IMF Commends Ongoing Economic Reforms in Burkina Faso, Releases Additional Aid to Foster Growth

IMF Commends Ongoing Economic Reforms in Burkina Faso, Releases Additional Aid to Foster Growth

The International Monetary Fund (IMF) has approved a disbursement of $31.4 million for burkina faso, recognising the significant progress made under the economic reform program supported by the institution.

In a press release published on Thursday, December 19, 2024, the IMF announced the completion of the second review of the agreement under the Extended Credit Facility (ECF) with Burkina Faso, paving the way for a new disbursement of approximately $31.4 million.

The decision, several reports from the country say, demonstrates the IMF’s satisfaction with the progress made by the country despite a complex socio-economic context.

The IMF financing aims to support priority spending, strengthen the country’s capacity to absorb economic shocks, reduce poverty and improve public finance management, particularly in terms of budgetary discipline, transparency and governance.

it will also help meet financing needs linked to current financial difficulties, budget deficits, debt vulnerability, food insecurity and the security situation.

Despite a complex situation in the country, marked by security instability, significant development needs and climatic hazards, the IMF judges the progress made within the framework of the Extended Credit Facility (ECF) to be “satisfactory”.

However, the institution underlines the need for continued commitment by the Burkinabé authorities to prudent fiscal policies and the implementation of reforms to ensure debt sustainability, improve the macroeconomic outlook and stimulate sustainable and inclusive growth.

The military government in Burkina Faso has been implementing economic reforms to stabilise its economy, including fiscal discipline, social protection, improving the  Investment climate and reforming the mining sector.

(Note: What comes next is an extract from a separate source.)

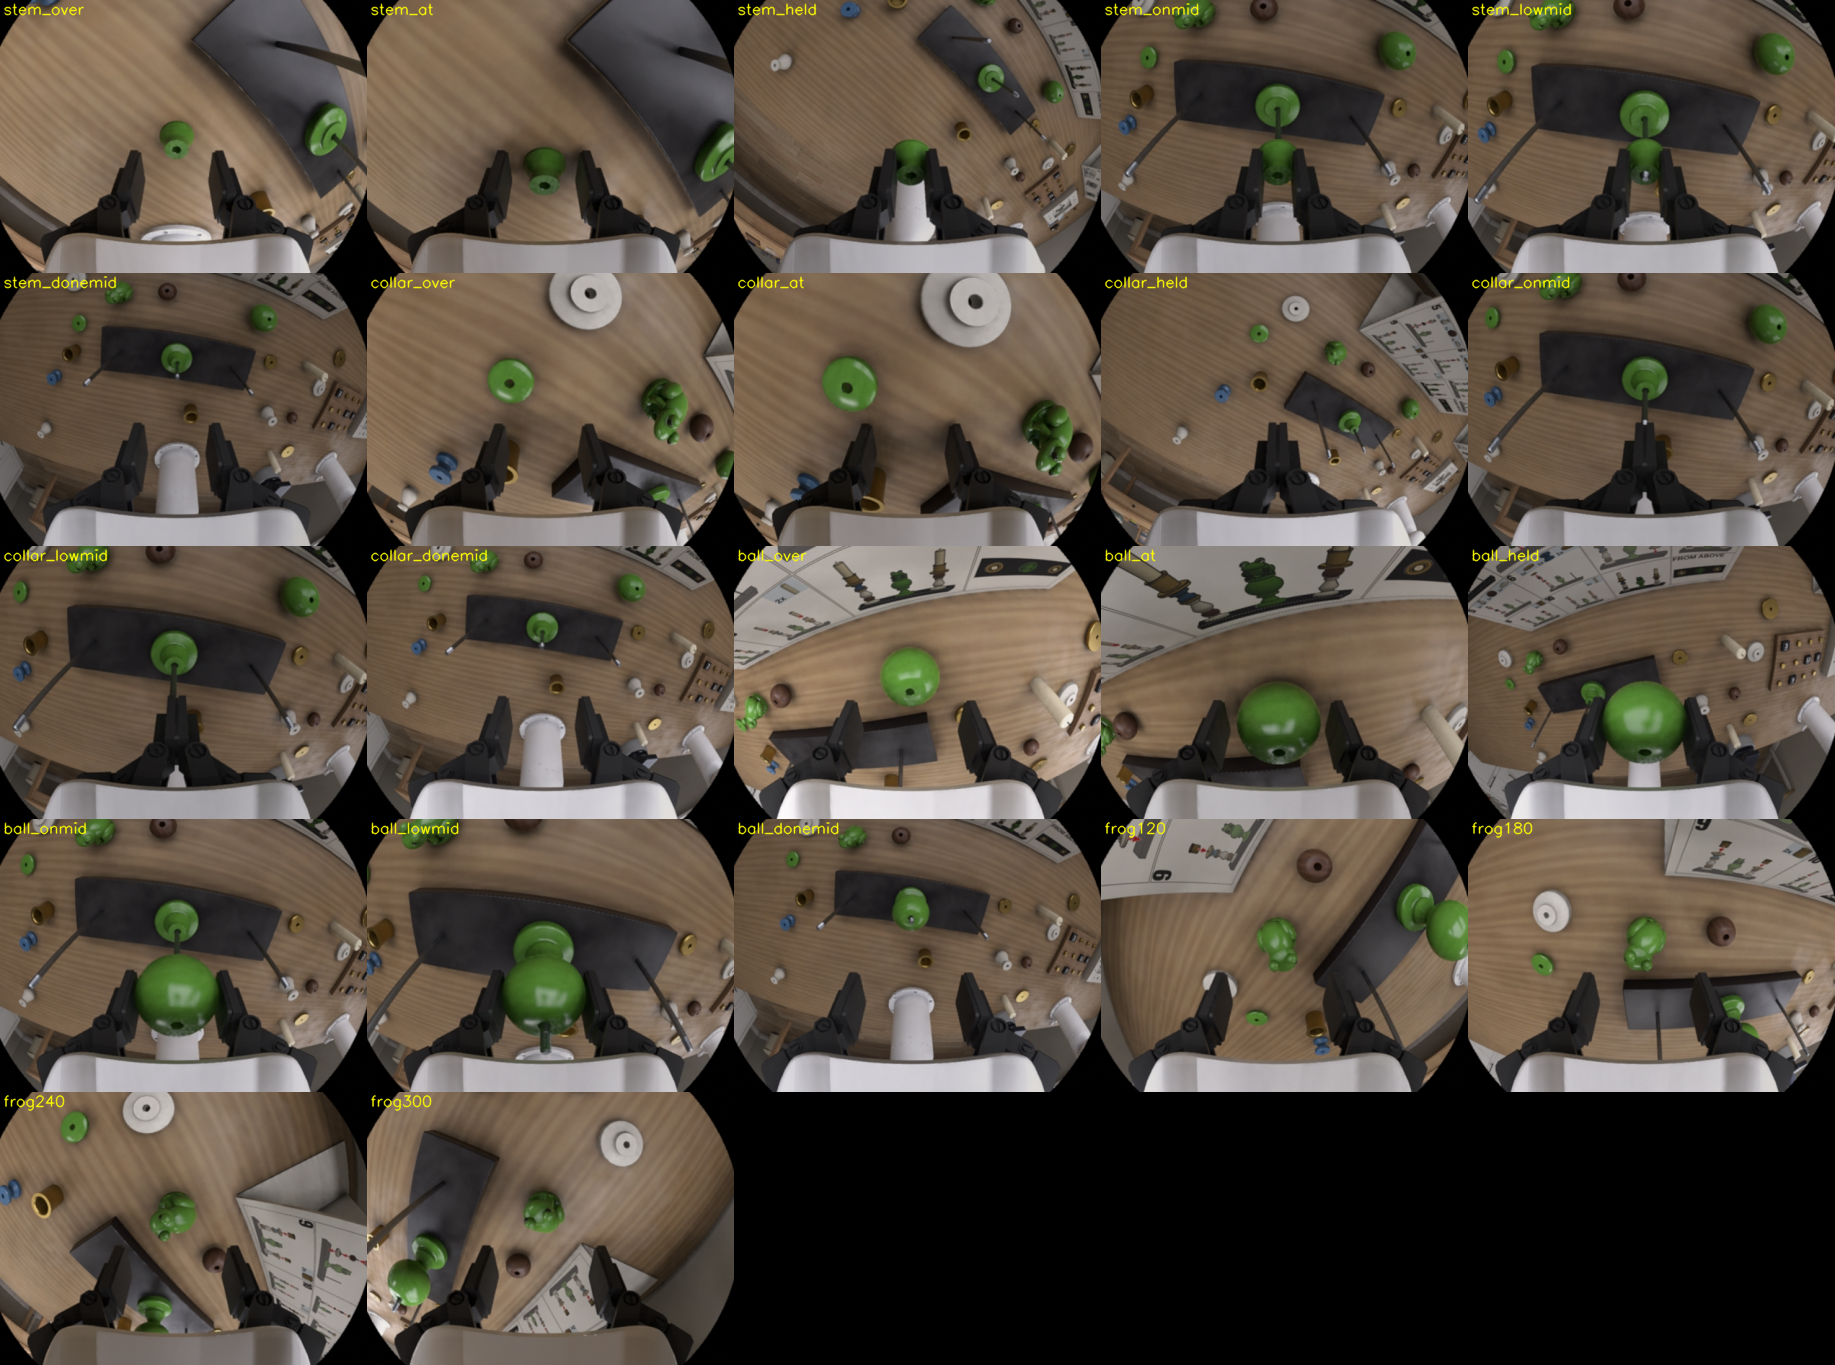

The government has been working to reduce the budget deficit to 5% of GDP in 2024 and 3% by 2027. This includes controlling the public wage bill, energy subsidies, and raising the ceiling for VAT credit refunds.

The government has also shown increased commitment to strengthening and expanding social protection. However, the World Bank says that the current system remains inefficient.

A new investment code that offers tax breaks and incentives to foreign investors was adopted by the government. The International Finance Corporation (IFC) is also working to improve the investment climate.

In 2023, the military government amended the country’s mining code, raised mining taxes and royalties, and has discussed mandating mining companies to contribute to the national gold reserve.